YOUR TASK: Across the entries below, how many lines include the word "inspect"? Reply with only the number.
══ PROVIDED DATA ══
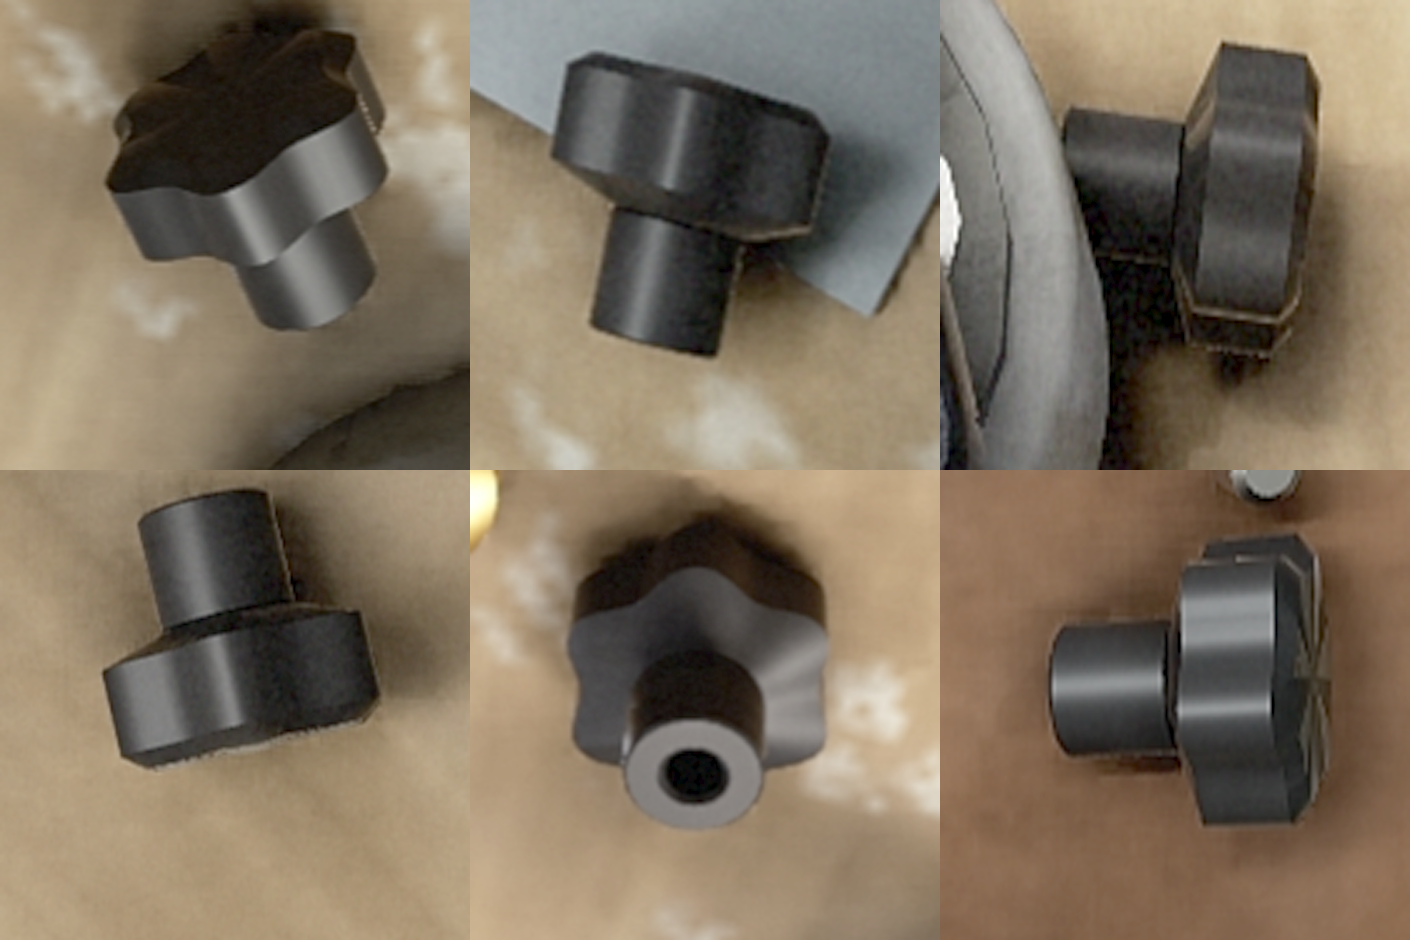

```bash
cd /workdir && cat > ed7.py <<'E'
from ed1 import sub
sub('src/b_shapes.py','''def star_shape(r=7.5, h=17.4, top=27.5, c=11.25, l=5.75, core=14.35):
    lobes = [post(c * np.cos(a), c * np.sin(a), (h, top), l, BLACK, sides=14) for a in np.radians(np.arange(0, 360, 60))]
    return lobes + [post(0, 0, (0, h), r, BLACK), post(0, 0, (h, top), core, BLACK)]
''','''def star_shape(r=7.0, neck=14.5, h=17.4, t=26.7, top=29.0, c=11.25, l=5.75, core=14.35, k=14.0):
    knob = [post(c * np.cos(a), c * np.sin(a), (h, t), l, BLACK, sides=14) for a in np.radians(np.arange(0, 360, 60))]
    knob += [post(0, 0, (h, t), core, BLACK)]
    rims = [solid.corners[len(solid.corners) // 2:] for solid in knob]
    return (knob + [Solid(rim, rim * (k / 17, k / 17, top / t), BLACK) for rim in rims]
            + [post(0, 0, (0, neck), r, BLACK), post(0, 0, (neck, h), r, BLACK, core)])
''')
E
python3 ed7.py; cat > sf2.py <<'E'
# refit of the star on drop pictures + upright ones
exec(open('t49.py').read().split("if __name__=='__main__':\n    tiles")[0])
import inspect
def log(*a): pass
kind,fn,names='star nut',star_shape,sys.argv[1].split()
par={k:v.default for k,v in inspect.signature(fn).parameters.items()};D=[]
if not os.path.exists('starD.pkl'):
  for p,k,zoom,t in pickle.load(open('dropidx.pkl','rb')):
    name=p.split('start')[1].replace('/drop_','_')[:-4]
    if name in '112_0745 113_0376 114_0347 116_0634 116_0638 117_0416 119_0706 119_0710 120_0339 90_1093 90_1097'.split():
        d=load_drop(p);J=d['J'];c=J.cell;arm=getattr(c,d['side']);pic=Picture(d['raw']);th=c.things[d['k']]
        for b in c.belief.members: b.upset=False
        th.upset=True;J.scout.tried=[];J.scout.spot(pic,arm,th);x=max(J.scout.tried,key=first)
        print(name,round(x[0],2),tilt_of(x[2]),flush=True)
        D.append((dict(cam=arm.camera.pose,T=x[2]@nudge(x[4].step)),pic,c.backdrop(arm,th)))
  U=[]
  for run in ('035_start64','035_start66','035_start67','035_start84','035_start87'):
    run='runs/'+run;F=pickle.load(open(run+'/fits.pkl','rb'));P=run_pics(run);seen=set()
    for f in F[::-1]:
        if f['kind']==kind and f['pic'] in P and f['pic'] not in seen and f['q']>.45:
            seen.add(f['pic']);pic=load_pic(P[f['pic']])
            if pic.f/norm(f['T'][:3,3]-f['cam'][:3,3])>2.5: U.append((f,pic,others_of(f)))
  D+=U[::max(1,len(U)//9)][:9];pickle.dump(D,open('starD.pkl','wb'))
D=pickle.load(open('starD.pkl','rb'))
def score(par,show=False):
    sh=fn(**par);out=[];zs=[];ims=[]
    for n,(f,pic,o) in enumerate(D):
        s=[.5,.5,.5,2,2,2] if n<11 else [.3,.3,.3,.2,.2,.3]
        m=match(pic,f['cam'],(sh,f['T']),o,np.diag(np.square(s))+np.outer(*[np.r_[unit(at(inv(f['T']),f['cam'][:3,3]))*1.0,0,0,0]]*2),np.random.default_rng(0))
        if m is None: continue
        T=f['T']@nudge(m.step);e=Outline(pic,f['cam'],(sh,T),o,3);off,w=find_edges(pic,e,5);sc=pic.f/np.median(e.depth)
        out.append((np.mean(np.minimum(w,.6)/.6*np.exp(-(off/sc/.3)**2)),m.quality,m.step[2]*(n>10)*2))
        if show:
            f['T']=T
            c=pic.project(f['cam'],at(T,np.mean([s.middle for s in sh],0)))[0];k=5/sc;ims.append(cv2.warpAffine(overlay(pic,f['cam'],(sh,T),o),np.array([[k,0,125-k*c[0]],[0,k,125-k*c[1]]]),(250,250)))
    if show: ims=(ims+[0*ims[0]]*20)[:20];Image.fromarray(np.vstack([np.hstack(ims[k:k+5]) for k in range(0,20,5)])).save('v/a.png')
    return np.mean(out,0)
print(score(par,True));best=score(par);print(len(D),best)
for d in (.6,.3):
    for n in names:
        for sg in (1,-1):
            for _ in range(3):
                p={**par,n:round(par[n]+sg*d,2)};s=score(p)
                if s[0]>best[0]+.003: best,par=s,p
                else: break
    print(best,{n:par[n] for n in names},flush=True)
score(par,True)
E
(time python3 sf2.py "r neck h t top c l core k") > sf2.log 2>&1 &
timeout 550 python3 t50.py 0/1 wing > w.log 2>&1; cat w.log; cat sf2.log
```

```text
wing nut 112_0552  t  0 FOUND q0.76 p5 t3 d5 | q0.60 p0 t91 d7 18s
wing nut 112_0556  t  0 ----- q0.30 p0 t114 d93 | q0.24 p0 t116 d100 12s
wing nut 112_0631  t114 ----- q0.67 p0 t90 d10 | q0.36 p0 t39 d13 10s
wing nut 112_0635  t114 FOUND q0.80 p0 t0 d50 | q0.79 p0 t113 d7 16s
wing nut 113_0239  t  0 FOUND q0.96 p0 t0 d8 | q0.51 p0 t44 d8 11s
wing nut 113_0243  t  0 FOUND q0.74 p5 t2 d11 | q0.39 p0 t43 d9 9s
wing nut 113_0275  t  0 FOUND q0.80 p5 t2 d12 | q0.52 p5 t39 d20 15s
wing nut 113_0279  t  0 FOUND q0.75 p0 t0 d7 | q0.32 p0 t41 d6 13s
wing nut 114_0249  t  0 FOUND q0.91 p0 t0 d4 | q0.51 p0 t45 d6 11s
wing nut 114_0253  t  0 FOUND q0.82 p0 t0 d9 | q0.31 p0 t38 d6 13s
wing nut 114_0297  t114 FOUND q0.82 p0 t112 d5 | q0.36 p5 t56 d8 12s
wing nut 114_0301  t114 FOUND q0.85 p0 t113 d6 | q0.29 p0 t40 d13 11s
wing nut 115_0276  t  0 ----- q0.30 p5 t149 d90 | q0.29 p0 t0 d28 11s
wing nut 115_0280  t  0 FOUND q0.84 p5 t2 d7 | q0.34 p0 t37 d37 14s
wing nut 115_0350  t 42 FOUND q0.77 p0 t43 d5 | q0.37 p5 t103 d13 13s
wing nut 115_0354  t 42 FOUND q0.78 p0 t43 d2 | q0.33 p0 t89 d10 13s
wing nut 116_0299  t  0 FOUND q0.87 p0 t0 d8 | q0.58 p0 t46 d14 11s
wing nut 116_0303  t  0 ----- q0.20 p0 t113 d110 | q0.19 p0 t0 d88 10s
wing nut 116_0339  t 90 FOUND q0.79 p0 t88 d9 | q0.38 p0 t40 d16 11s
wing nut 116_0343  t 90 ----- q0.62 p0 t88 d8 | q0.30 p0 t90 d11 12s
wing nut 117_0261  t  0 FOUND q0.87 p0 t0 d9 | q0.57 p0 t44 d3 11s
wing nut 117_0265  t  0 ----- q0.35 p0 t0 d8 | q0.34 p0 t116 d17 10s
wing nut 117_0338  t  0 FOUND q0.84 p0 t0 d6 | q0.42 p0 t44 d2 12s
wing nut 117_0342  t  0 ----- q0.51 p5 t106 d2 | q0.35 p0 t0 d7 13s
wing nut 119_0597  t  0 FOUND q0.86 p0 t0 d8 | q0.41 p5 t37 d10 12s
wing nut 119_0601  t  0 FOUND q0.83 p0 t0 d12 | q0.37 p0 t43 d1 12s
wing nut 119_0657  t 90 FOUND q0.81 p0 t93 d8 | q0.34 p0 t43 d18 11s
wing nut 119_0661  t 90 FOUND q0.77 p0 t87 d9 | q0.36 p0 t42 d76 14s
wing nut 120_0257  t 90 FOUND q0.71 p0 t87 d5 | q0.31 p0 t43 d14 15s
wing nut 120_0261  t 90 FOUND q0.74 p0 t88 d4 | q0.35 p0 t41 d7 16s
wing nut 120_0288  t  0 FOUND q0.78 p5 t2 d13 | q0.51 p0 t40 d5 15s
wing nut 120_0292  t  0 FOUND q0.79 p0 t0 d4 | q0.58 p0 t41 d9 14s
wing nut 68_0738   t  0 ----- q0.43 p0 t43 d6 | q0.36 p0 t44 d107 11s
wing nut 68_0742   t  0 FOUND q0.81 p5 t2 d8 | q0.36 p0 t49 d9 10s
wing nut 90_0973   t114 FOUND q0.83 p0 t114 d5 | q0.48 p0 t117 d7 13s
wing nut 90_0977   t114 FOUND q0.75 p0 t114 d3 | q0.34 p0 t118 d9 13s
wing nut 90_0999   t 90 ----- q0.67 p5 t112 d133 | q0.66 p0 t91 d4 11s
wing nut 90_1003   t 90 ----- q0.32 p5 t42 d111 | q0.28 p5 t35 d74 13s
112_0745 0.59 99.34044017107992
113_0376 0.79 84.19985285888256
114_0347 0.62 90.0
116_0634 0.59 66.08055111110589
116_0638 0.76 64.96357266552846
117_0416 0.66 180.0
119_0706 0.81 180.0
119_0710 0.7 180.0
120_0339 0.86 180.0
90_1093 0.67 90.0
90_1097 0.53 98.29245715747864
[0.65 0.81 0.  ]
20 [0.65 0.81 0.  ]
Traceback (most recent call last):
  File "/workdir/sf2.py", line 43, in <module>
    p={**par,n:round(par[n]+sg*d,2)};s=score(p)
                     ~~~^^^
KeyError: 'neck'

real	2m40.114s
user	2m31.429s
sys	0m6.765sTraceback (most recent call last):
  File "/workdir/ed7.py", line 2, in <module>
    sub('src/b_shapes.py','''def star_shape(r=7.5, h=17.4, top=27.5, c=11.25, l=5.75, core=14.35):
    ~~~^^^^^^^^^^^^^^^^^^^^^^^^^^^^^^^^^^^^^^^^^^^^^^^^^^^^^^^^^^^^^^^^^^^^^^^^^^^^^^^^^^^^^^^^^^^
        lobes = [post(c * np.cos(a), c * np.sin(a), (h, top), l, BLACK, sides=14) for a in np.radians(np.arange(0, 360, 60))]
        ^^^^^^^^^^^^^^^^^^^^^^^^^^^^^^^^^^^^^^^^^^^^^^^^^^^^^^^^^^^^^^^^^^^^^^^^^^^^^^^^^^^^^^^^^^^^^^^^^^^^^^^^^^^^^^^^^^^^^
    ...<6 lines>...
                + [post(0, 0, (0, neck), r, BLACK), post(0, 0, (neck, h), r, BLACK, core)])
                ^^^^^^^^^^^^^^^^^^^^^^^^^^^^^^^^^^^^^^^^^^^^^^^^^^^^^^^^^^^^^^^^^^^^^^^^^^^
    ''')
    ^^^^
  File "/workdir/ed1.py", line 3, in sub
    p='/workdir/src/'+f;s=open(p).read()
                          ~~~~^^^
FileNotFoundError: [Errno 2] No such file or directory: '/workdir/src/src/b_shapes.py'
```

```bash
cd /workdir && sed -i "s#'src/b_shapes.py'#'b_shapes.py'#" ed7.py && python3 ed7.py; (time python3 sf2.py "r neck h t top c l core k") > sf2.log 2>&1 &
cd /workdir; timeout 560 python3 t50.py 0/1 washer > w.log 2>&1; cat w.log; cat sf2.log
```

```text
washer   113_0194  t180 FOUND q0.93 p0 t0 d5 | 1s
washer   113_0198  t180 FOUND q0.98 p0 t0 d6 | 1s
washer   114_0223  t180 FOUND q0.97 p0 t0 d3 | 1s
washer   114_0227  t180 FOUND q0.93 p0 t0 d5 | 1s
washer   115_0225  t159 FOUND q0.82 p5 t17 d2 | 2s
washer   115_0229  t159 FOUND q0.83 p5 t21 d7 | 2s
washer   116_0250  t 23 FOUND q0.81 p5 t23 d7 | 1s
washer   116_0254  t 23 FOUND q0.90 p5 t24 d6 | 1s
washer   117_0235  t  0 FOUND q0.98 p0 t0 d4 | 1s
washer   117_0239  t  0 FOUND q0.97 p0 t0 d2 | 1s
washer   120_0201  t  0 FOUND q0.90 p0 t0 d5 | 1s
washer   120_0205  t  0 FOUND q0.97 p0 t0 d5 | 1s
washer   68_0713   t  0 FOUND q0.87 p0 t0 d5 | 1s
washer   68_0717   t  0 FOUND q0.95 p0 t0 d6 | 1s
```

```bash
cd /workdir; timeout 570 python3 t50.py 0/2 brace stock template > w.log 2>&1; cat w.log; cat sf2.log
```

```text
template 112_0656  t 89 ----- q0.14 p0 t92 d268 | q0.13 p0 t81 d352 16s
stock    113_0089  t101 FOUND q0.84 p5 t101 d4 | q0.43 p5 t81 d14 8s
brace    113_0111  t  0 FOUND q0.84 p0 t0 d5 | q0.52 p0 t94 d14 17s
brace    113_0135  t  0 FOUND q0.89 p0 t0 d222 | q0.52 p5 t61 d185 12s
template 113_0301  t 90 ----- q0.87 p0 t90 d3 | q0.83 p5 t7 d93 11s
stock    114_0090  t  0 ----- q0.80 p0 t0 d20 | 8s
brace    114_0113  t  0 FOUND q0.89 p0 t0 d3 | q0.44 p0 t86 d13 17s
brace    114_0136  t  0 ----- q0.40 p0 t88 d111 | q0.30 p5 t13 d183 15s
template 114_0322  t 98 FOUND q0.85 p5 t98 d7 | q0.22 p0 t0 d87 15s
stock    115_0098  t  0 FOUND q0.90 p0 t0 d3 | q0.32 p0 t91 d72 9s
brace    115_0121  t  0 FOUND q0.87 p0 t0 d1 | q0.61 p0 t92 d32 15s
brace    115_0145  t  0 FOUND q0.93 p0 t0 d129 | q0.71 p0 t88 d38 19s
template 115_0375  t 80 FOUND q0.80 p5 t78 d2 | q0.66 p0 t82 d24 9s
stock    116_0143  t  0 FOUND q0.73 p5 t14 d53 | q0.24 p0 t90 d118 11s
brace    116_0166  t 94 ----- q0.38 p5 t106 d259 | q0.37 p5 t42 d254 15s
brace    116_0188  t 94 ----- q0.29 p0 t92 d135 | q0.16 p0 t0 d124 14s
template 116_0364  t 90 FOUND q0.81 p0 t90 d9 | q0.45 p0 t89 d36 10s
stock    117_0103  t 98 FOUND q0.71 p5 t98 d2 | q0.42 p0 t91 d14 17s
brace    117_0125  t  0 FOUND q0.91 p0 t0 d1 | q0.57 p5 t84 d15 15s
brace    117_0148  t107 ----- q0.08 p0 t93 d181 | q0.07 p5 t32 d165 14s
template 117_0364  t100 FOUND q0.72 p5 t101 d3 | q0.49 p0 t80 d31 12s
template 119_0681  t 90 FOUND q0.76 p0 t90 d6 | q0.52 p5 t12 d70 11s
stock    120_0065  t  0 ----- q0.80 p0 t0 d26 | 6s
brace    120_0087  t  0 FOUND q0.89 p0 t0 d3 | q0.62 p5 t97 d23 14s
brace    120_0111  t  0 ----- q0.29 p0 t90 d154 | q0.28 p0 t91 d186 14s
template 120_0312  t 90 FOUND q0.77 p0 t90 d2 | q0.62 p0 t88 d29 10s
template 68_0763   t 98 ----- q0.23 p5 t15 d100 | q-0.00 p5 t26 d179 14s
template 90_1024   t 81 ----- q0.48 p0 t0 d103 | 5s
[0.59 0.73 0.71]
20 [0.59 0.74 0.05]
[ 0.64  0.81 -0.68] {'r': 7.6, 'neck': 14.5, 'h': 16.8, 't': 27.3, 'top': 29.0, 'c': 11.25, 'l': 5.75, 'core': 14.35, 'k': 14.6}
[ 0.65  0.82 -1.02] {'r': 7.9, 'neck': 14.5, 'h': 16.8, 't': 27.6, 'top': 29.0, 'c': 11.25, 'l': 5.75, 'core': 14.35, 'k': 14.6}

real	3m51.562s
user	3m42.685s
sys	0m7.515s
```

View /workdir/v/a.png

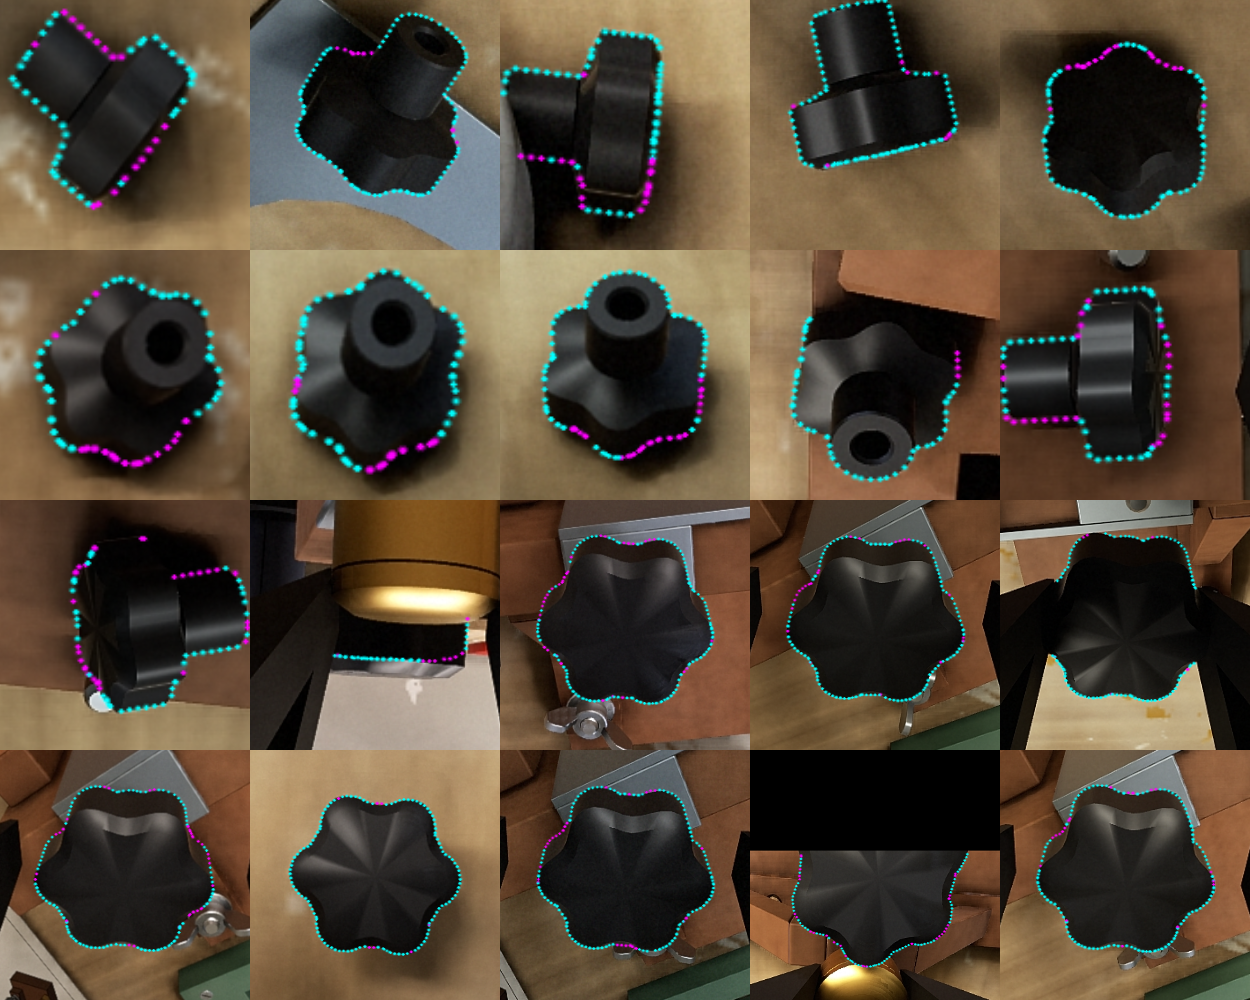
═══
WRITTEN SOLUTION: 2